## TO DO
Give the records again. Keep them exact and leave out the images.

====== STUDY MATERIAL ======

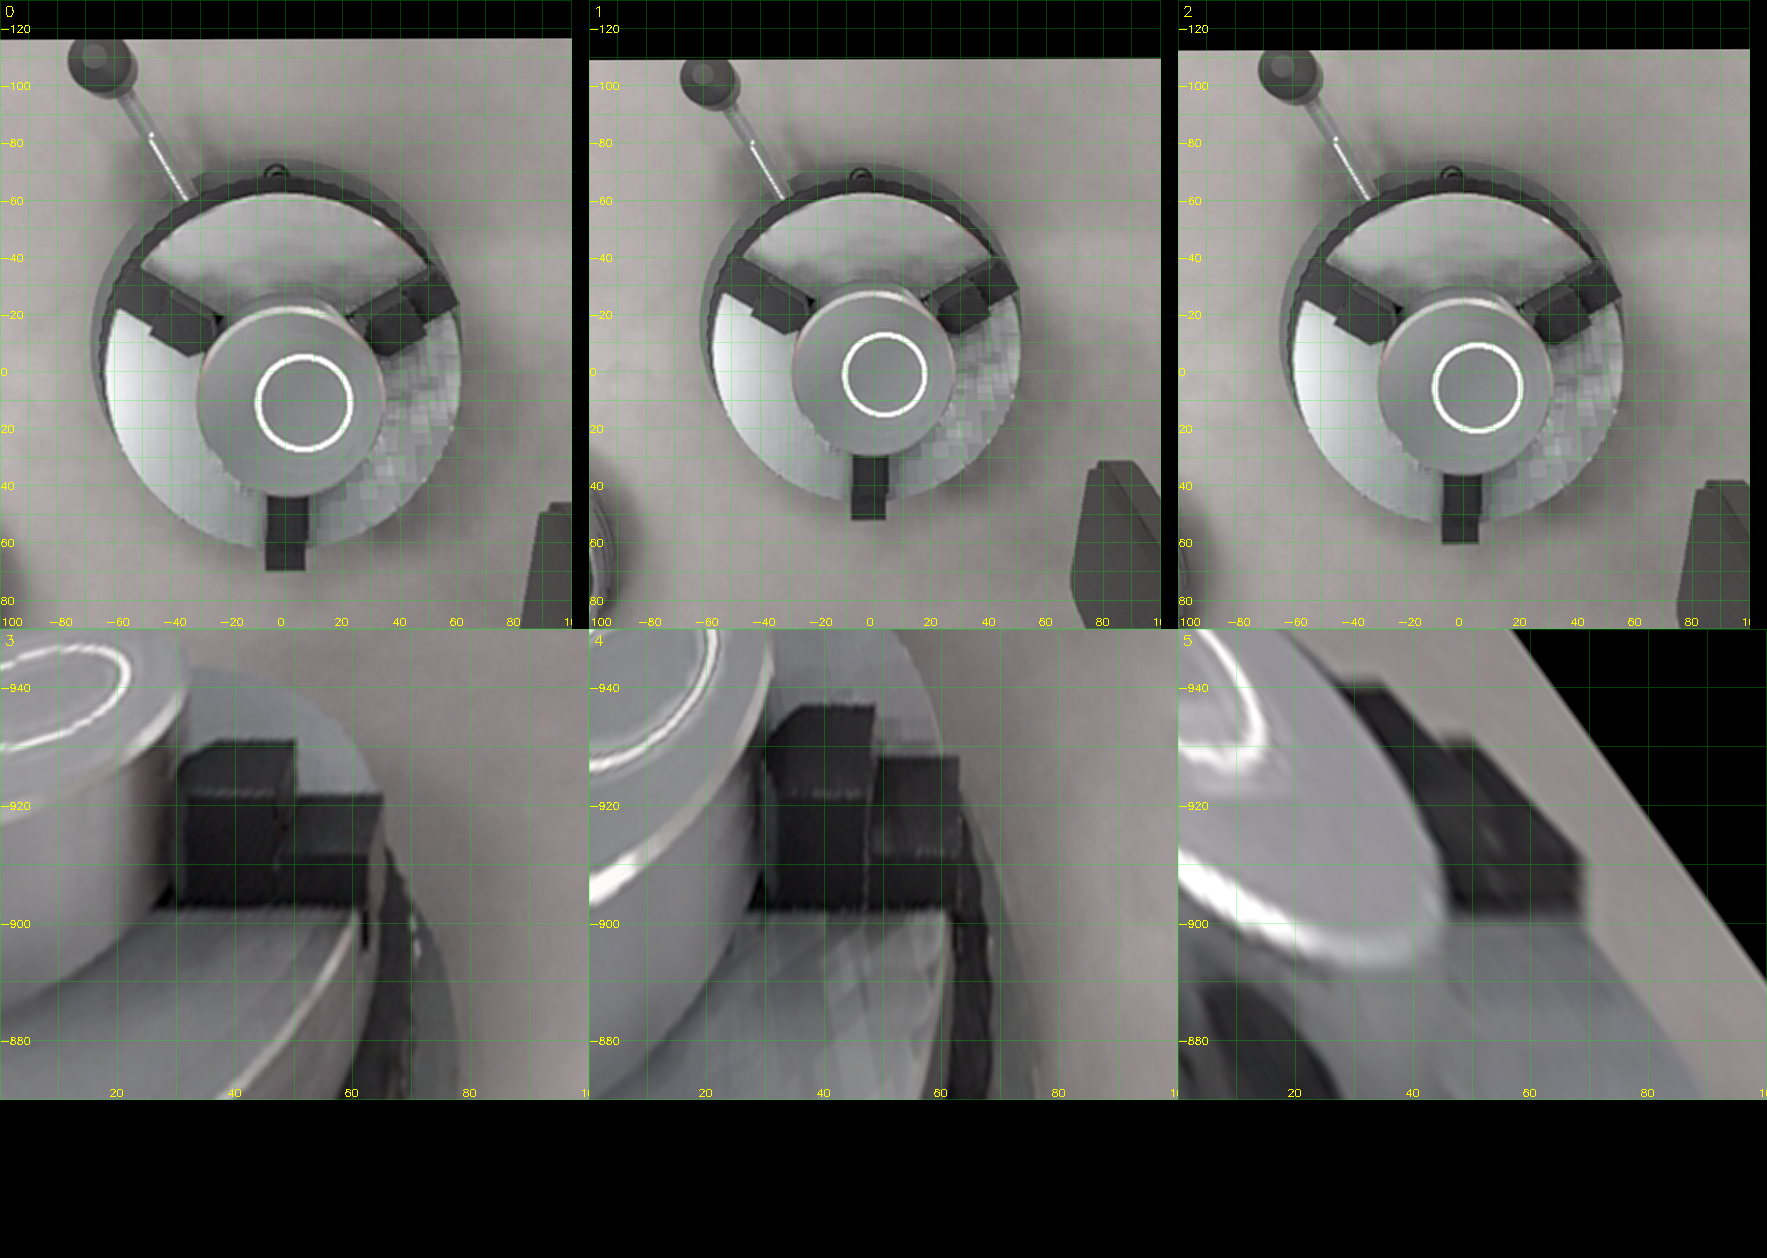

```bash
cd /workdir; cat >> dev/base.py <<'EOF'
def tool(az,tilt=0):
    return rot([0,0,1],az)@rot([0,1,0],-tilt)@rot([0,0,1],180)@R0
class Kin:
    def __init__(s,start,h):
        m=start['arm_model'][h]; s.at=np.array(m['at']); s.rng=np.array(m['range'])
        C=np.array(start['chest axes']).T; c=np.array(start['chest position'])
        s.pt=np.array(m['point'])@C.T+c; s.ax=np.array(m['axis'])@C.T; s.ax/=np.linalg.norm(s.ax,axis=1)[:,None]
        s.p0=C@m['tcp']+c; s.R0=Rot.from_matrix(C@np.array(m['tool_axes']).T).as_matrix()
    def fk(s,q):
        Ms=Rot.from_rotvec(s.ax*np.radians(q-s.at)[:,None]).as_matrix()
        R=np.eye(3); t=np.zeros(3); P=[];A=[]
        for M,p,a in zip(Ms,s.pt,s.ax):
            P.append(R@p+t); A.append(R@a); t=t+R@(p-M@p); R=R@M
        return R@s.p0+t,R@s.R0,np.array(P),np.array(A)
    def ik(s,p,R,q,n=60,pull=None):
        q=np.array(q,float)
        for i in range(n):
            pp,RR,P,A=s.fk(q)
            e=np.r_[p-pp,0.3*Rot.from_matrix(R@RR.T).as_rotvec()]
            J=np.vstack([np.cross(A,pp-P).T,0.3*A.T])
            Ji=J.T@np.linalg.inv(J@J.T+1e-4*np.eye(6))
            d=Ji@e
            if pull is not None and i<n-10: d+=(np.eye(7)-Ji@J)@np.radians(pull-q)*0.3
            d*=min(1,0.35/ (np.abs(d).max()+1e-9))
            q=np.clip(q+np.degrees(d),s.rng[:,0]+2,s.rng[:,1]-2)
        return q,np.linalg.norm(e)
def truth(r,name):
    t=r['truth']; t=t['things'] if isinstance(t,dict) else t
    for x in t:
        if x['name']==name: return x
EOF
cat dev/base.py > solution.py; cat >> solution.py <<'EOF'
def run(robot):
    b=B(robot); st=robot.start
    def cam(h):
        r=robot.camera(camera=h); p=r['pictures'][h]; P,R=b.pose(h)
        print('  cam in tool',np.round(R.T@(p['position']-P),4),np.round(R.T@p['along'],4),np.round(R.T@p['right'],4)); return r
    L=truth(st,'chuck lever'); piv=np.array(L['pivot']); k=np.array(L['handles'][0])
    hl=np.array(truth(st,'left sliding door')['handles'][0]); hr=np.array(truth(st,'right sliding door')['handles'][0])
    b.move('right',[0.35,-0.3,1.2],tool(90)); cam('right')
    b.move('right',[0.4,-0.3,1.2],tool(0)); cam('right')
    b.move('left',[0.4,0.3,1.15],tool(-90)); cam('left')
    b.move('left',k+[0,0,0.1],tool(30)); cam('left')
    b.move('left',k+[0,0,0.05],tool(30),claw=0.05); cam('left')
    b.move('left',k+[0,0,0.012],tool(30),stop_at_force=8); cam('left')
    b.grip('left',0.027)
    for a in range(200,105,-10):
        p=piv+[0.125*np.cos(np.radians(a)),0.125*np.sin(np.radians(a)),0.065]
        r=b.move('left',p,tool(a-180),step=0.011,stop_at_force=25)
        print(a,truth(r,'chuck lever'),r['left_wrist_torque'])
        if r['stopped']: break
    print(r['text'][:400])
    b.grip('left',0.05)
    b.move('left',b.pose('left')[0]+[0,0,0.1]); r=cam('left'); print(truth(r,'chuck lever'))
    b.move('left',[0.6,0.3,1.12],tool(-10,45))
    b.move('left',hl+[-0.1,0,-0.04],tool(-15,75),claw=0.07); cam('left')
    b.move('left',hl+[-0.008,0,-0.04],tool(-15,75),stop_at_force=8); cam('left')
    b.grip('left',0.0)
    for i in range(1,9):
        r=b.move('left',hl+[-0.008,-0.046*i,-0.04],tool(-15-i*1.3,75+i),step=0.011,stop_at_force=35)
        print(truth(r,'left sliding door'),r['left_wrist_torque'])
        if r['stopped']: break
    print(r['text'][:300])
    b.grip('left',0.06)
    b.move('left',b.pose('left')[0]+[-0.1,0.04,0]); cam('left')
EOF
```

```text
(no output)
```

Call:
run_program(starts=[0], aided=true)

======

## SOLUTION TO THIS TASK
```bash
cd /workdir; cat >> dev/base.py <<'EOF'
def tool(az,tilt=0):
    return rot([0,0,1],az)@rot([0,1,0],-tilt)@rot([0,0,1],180)@R0
class Kin:
    def __init__(s,start,h):
        m=start['arm_model'][h]; s.at=np.array(m['at']); s.rng=np.array(m['range'])
        C=np.array(start['chest axes']).T; c=np.array(start['chest position'])
        s.pt=np.array(m['point'])@C.T+c; s.ax=np.array(m['axis'])@C.T; s.ax/=np.linalg.norm(s.ax,axis=1)[:,None]
        s.p0=C@m['tcp']+c; s.R0=Rot.from_matrix(C@np.array(m['tool_axes']).T).as_matrix()
    def fk(s,q):
        Ms=Rot.from_rotvec(s.ax*np.radians(q-s.at)[:,None]).as_matrix()
        R=np.eye(3); t=np.zeros(3); P=[];A=[]
        for M,p,a in zip(Ms,s.pt,s.ax):
            P.append(R@p+t); A.append(R@a); t=t+R@(p-M@p); R=R@M
        return R@s.p0+t,R@s.R0,np.array(P),np.array(A)
    def ik(s,p,R,q,n=60,pull=None):
        q=np.array(q,float)
        for i in range(n):
            pp,RR,P,A=s.fk(q)
            e=np.r_[p-pp,0.3*Rot.from_matrix(R@RR.T).as_rotvec()]
            J=np.vstack([np.cross(A,pp-P).T,0.3*A.T])
            Ji=J.T@np.linalg.inv(J@J.T+1e-4*np.eye(6))
            d=Ji@e
            if pull is not None and i<n-10: d+=(np.eye(7)-Ji@J)@np.radians(pull-q)*0.3
            d*=min(1,0.35/ (np.abs(d).max()+1e-9))
            q=np.clip(q+np.degrees(d),s.rng[:,0]+2,s.rng[:,1]-2)
        return q,np.linalg.norm(e)
def truth(r,name):
    t=r['truth']; t=t['things'] if isinstance(t,dict) else t
    for x in t:
        if x['name']==name: return x
EOF
cat dev/base.py > solution.py; cat >> solution.py <<'EOF'
def run(robot):
    b=B(robot); st=robot.start
    def cam(h):
        r=robot.camera(camera=h); p=r['pictures'][h]; P,R=b.pose(h)
        print('  cam in tool',np.round(R.T@(p['position']-P),4),np.round(R.T@p['along'],4),np.round(R.T@p['right'],4)); return r
    L=truth(st,'chuck lever'); piv=np.array(L['pivot']); k=np.array(L['handles'][0])
    hl=np.array(truth(st,'left sliding door')['handles'][0]); hr=np.array(truth(st,'right sliding door')['handles'][0])
    b.move('right',[0.35,-0.3,1.2],tool(90)); cam('right')
    b.move('right',[0.4,-0.3,1.2],tool(0)); cam('right')
    b.move('left',[0.4,0.3,1.15],tool(-90)); cam('left')
    b.move('left',k+[0,0,0.1],tool(30)); cam('left')
    b.move('left',k+[0,0,0.05],tool(30),claw=0.05); cam('left')
    b.move('left',k+[0,0,0.012],tool(30),stop_at_force=8); cam('left')
    b.grip('left',0.027)
    for a in range(200,105,-10):
        p=piv+[0.125*np.cos(np.radians(a)),0.125*np.sin(np.radians(a)),0.065]
        r=b.move('left',p,tool(a-180),step=0.011,stop_at_force=25)
        print(a,truth(r,'chuck lever'),r['left_wrist_torque'])
        if r['stopped']: break
    print(r['text'][:400])
    b.grip('left',0.05)
    b.move('left',b.pose('left')[0]+[0,0,0.1]); r=cam('left'); print(truth(r,'chuck lever'))
    b.move('left',[0.6,0.3,1.12],tool(-10,45))
    b.move('left',hl+[-0.1,0,-0.04],tool(-15,75),claw=0.07); cam('left')
    b.move('left',hl+[-0.008,0,-0.04],tool(-15,75),stop_at_force=8); cam('left')
    b.grip('left',0.0)
    for i in range(1,9):
        r=b.move('left',hl+[-0.008,-0.046*i,-0.04],tool(-15-i*1.3,75+i),step=0.011,stop_at_force=35)
        print(truth(r,'left sliding door'),r['left_wrist_torque'])
        if r['stopped']: break
    print(r['text'][:300])
    b.grip('left',0.06)
    b.move('left',b.pose('left')[0]+[-0.1,0.04,0]); cam('left')
EOF
```

```text
(no output)
```

Call:
run_program(starts=[0], aided=true)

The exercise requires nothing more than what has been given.